All models in the 3000 series feature 100,000:1 dynamic contrast ratios.

Pricing on the LED-based 3001-series products are: 32-inch ($599 suggested retail), 37-inch ($699), 42-inch ($879) and 47-inch ($1,199).

All of those models offer 2,000,000:1 dynamic contrast ratios and a 1.9-inch panel depth.

All sets comply with the Energy Star 5.3 power-consumption requirements, Paterniti said.

AVC will use a different go-to-market strategy than its JVC predecessors, offering pricing that is slightly below the tierone brands like Sony, Samsung and LG, without dropping into the mid-tier-two or tier-three price levels, Paterniti said.

The company will be using several online accounts (Amazon,

, New Egg and others to start) — including the JVC website run by the brand licensor. Paterniti said the e-commerce channel “just continues to grow by leaps and bounds for TV sales.”

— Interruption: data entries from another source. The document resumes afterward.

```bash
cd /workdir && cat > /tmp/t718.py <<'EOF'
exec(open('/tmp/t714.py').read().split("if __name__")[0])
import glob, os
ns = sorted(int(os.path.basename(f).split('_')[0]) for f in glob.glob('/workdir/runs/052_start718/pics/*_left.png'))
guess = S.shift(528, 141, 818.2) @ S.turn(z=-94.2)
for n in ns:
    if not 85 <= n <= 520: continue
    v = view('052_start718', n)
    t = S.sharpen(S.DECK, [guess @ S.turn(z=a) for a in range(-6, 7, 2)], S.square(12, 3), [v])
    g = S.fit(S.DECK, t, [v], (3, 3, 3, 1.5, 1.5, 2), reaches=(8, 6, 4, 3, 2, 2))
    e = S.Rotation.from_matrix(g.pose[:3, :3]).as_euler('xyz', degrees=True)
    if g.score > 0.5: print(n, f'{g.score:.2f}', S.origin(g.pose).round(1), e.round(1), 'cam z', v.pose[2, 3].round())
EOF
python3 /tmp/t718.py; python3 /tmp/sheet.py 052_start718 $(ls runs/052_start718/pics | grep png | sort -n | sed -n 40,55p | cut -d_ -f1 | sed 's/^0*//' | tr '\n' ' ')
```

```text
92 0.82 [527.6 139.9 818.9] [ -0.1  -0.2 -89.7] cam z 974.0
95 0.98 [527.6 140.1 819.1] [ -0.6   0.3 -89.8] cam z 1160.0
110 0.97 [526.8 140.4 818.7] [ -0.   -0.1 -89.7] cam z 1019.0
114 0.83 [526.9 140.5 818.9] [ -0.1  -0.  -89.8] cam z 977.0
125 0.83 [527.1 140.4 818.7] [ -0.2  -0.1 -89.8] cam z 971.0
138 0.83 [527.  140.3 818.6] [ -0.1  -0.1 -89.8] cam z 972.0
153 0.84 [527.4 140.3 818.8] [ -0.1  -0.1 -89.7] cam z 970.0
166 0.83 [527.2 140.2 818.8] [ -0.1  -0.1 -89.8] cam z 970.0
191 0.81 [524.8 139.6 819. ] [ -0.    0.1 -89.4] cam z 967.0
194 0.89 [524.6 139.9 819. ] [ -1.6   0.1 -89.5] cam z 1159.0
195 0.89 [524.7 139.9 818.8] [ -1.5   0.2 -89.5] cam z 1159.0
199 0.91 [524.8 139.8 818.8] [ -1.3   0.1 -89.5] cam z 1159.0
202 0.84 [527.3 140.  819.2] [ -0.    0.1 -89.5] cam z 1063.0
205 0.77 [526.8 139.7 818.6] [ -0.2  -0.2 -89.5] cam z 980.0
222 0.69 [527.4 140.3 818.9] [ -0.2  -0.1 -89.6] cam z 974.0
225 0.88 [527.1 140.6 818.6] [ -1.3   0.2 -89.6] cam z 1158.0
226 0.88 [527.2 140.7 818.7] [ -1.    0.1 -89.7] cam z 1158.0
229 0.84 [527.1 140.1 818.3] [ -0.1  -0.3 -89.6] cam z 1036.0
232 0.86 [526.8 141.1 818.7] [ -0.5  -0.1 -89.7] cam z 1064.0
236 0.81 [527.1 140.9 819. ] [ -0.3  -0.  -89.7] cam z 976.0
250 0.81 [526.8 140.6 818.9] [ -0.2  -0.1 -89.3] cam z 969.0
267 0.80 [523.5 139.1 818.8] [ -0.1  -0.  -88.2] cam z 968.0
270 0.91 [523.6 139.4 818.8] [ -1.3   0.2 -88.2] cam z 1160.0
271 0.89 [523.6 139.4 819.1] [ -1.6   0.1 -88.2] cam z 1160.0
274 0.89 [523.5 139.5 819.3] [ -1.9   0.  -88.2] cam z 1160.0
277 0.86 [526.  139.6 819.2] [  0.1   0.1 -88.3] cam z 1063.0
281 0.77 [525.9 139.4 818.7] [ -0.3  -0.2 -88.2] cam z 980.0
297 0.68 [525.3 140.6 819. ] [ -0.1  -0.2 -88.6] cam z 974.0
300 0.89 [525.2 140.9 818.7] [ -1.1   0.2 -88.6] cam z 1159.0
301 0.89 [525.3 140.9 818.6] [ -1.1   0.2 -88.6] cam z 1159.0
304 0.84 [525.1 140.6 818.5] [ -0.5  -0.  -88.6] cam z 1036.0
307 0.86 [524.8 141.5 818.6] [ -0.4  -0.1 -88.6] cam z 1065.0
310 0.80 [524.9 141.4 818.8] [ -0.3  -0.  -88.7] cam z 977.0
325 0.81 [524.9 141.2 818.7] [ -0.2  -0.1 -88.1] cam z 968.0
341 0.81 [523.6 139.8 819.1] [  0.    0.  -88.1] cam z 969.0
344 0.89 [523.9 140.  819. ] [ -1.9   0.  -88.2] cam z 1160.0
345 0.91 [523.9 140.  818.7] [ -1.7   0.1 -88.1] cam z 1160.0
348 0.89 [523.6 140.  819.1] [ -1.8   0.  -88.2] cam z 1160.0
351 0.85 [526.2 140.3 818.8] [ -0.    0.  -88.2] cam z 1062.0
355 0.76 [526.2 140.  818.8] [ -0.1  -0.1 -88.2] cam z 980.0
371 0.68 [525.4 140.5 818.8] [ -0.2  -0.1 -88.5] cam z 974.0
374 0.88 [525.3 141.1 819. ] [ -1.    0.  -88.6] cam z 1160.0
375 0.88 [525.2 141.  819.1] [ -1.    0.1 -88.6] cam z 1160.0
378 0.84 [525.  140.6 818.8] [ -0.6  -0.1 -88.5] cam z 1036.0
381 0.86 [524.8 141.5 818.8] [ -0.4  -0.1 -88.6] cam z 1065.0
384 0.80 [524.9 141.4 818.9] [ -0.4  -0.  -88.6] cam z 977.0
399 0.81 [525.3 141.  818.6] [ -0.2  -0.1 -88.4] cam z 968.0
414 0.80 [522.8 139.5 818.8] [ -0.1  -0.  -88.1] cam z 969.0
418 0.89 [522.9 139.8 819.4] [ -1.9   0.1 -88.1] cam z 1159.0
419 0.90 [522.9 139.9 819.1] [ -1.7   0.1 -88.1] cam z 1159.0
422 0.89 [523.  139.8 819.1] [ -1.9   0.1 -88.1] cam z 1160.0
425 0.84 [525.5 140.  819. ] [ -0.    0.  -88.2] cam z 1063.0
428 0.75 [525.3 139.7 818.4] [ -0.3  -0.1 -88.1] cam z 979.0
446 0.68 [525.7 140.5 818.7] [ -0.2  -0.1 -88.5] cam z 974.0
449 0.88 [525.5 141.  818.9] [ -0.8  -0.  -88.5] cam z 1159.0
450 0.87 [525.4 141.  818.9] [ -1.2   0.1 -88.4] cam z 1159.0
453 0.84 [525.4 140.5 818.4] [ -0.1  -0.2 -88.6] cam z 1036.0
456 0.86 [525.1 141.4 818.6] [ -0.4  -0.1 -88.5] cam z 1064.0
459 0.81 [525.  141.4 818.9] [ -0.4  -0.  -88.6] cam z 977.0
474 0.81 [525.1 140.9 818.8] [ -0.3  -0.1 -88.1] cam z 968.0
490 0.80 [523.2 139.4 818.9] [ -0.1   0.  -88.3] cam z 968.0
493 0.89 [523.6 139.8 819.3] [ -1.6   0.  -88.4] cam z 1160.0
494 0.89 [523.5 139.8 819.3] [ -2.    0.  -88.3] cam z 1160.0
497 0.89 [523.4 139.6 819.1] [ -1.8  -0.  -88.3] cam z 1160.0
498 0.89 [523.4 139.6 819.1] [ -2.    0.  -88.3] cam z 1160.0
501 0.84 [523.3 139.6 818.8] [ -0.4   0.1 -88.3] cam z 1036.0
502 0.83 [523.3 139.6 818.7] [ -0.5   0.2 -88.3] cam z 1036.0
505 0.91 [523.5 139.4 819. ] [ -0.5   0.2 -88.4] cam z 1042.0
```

Products sold through the JVC website will be offered at full suggested retails, he added, and should not conflict with sales of retail distribution partners.

Previews of the products online were set for the July 4 weekend as of this writing.

At the same time, the company will introduce the line to the world on the JVC video screen in New York City’s Times Square, where it will also announce a nationwide giveaway sweepstakes for the Black Crystal Series, selecting a winner from people who register online.

In part to help with online sales, all Black Crystal models and next year’s Black Sapphire sets will come with 24/7 tech support.

The 42-inch and larger models include in-home service, and the 37-inch and smaller models offer an advanced replacement service, which means a replacement model will be shipped to the home under the warranty period.

For brick-and-mortar distribution, Paterniti said AVC continues to speak with select regional and national CE retail accounts.

“We’re still finishing up some contracts, and we don’t launch the LED line until August,” Paterniti added. “We are giving our dealers a margin-rich product with a brand that they can sell and with advanced features that can make a competitive brand.”

AVC will also begin discussions with some key buying groups and has named D&H Distributing its exclusive two-step distribution partner for the JVC Black Crystal line, Paterniti said.

The company may seek out more high-end regional and A/V specialty dealers for the Black Sapphire line, slated for early 2012, he said.